Sur sa moto, il roulait à la sortie du Parc de Saint-Cloud. Un Poids lourd risqua de l’envoyer dans le décor. Agacé, il accéléra et fit gronder son engin. Il s’engagea dans le tunnel où, devant lui, un vacancier avait chargé sa voiture comme s’il partait au bled. Guigui avançait sagement derrière le véhicule quand une valise s’échappa du toit. Le projectile ne laissa pas le temps au pilote de réagir et percuta la fourche du deux-roues. Son conducteur s’éjecta sur le bas-côté, où les roues des camions passèrent à dix centimètres de son visage.
Après huit années, dix-sept opérations, un staphylocoque doré contracté au cours d’une de celles-ci, le patient se réveillait difficilement, allongé sur son lit d’hôpital. Des oiseaux gazouillaient et le soleil réchauffait les murs blancs de sa chambre. Guillaume recouvrait ses esprits après l’anesthésie générale qu’il avait subie. Il sentit sa cuisse le gratter et porta son attention à sa jambe. Il prit conscience que la démangeaison était imaginaire, maintenant qu’il se voyait amputé d’un membre.

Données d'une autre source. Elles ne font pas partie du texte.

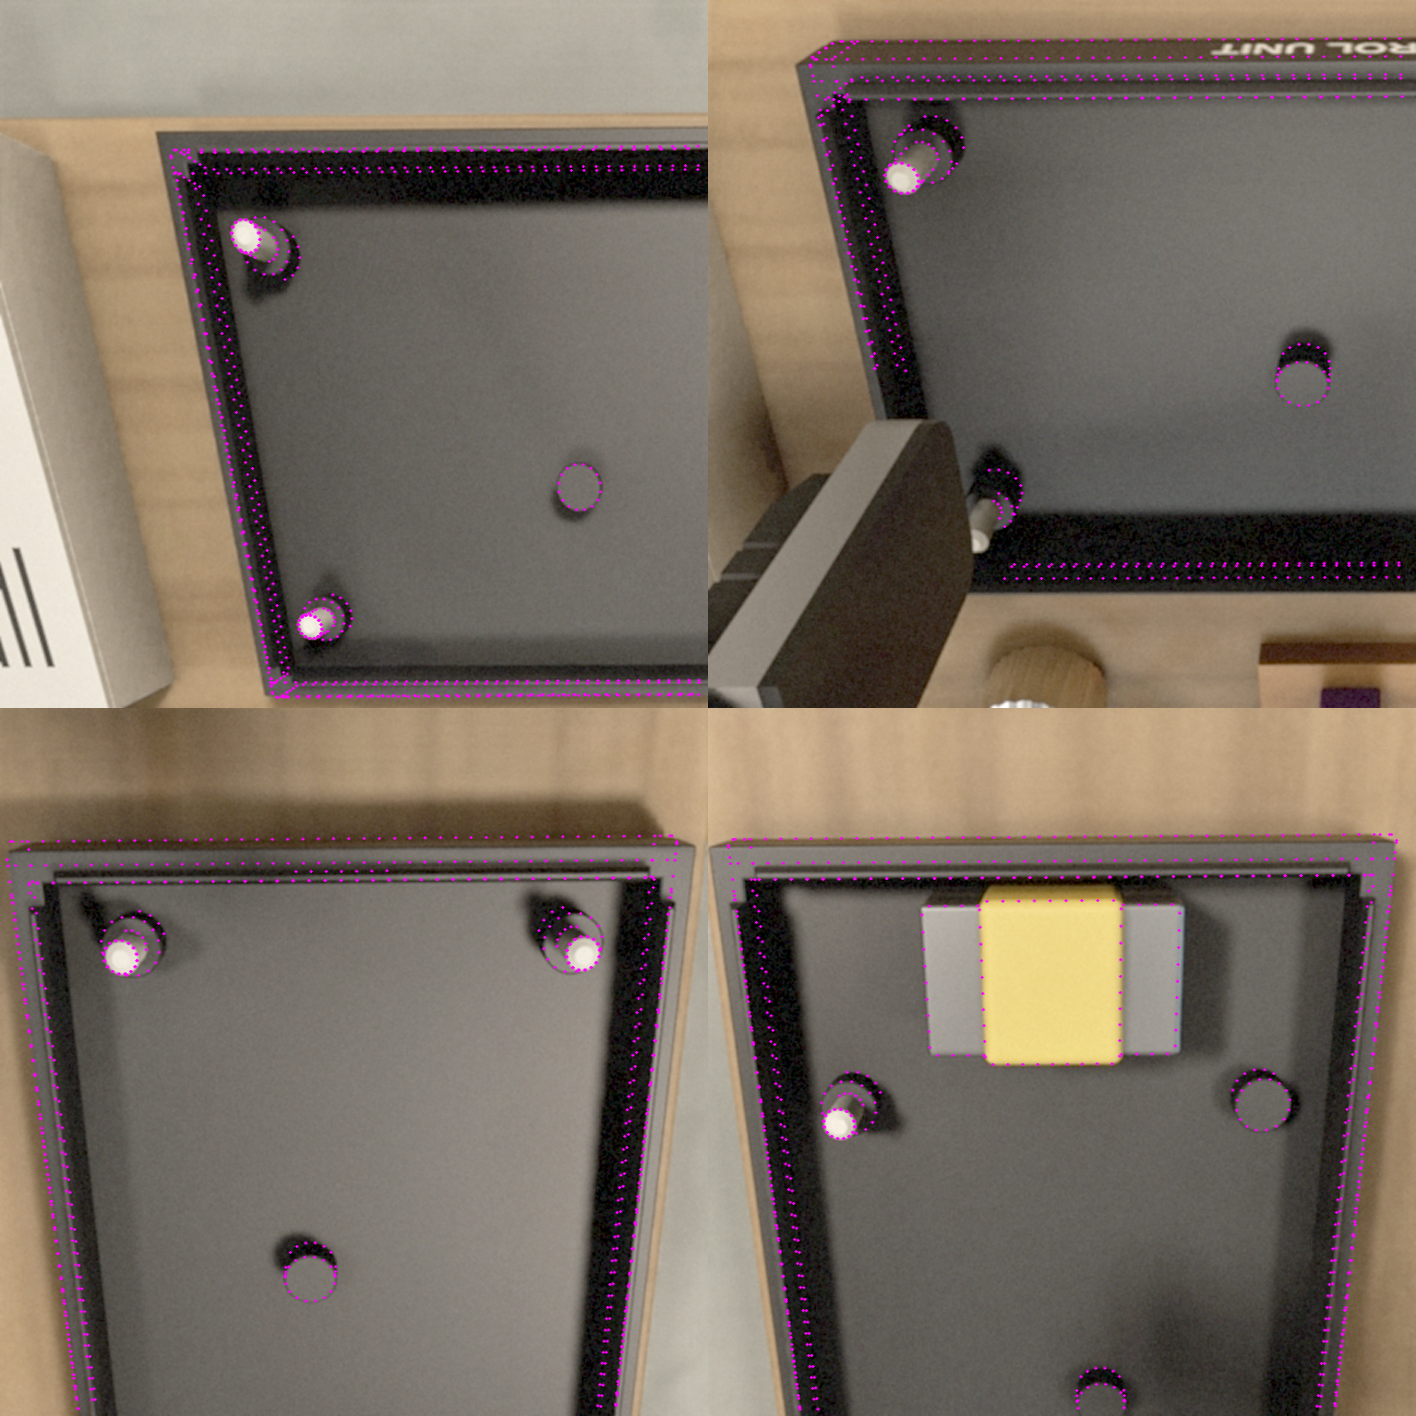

Douze printemps s’étaient écoulés depuis son sacre du « meilleur espoir masculin » à la cérémonie des César. À trente-sept, il tournait un film en Roumanie quand une pneumonie foudroyante l’attaqua. On le rapatria en urgence dans l’hôpital qui lui avait posé la prothèse qu’il cachait sous son survêtement.
Quatre jours plus tard, son illustre père, légende du cinéma, enterrait son garçon au passé douloureux et à l’âme sensible.